The film premiered at the London International Animation Festival, and went on to screen at numerous international film festivals, including The Sundance Film Festival.

Bobby Yeah was nominated for the 2012 BAFTA Award for Best Short Animation.

==Plot==
A subhuman, rabbit-like creature named Bobby Yeah returns to his dark home with a hairy worm-like pet that he apparently stole. He notices a red button on its body and pushes it, resulting in two polyp creatures attached to metal boxes to spontaneously appear in his room. One of them begins to spew small red sperm seeds onto the floor and Bobby is forced to grab the polyp's long tongue and yank it out, killing it. The worm opens its tail and sucks up the sperm to produce an egg. The egg hatches to reveal a small furry larva with a baby face that Bobby rocks and tucks in, only for it to morph into a disgusting giant adult's head with a maggot tail that kills the pet worm. The giant head knocks Bobby onto its back where he sees another button and pushes it, sending them across a large field in broad daylight towards a metal box house.

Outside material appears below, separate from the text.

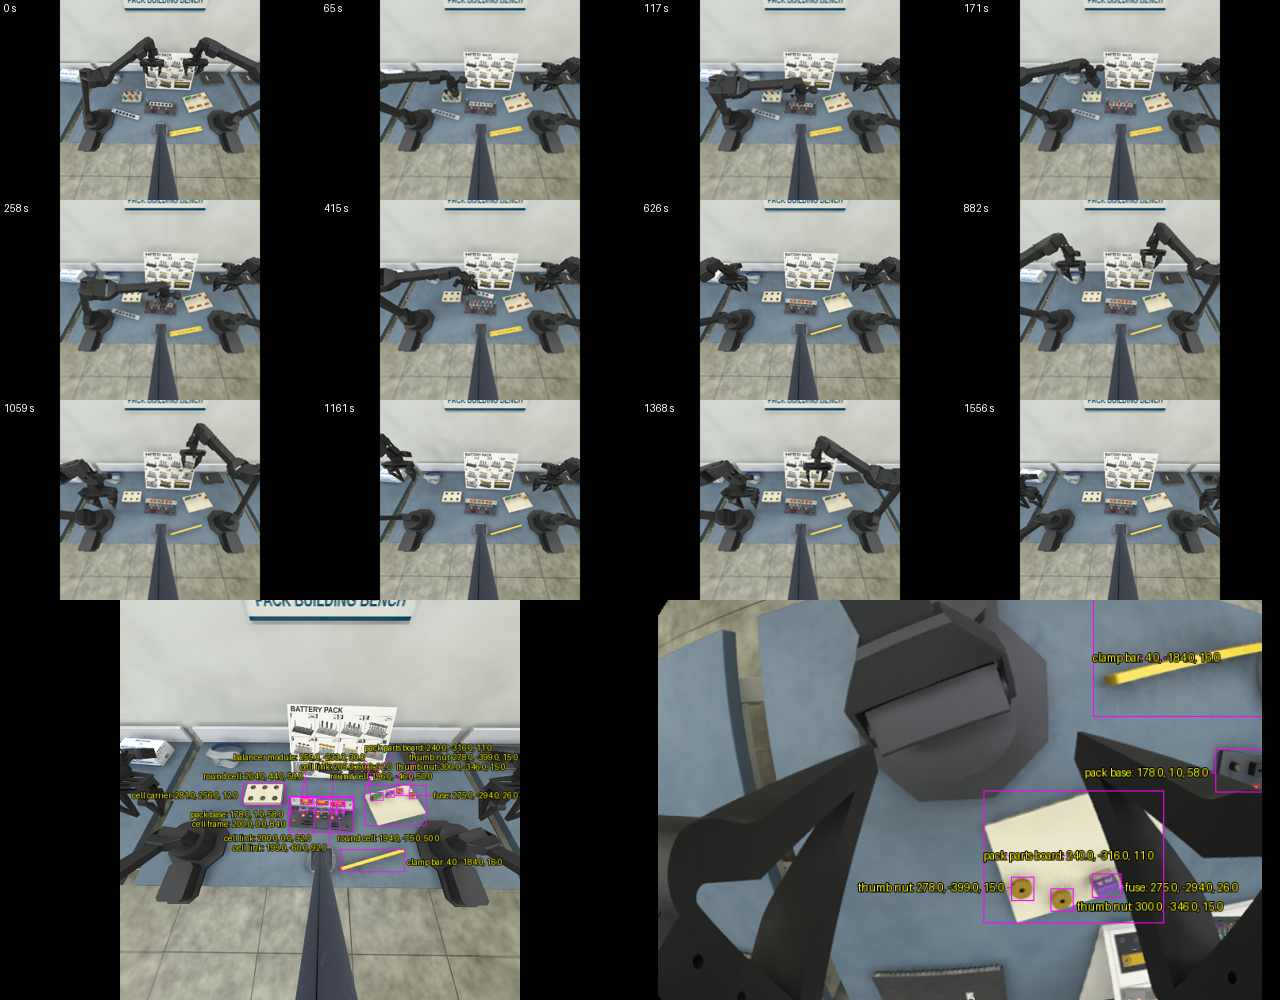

Bobby finds himself in a room with pink fur walls where a face on a wall and a winged baby with an external heart interrogate him over the theft of the pet worm. After reluctantly admitting to the deed, as well as the worm's death, the baby produces a second head from their heart that spits two globs onto the face and Bobby's chest that each morph into red buttons. At the baby's command, a small finger scorpion and a tall armless, bird-headed being enter the room to attack Bobby, intent on pressing the button fused to his chest. He manages to kill both of the grunts and the baby before escaping the room through a doorway.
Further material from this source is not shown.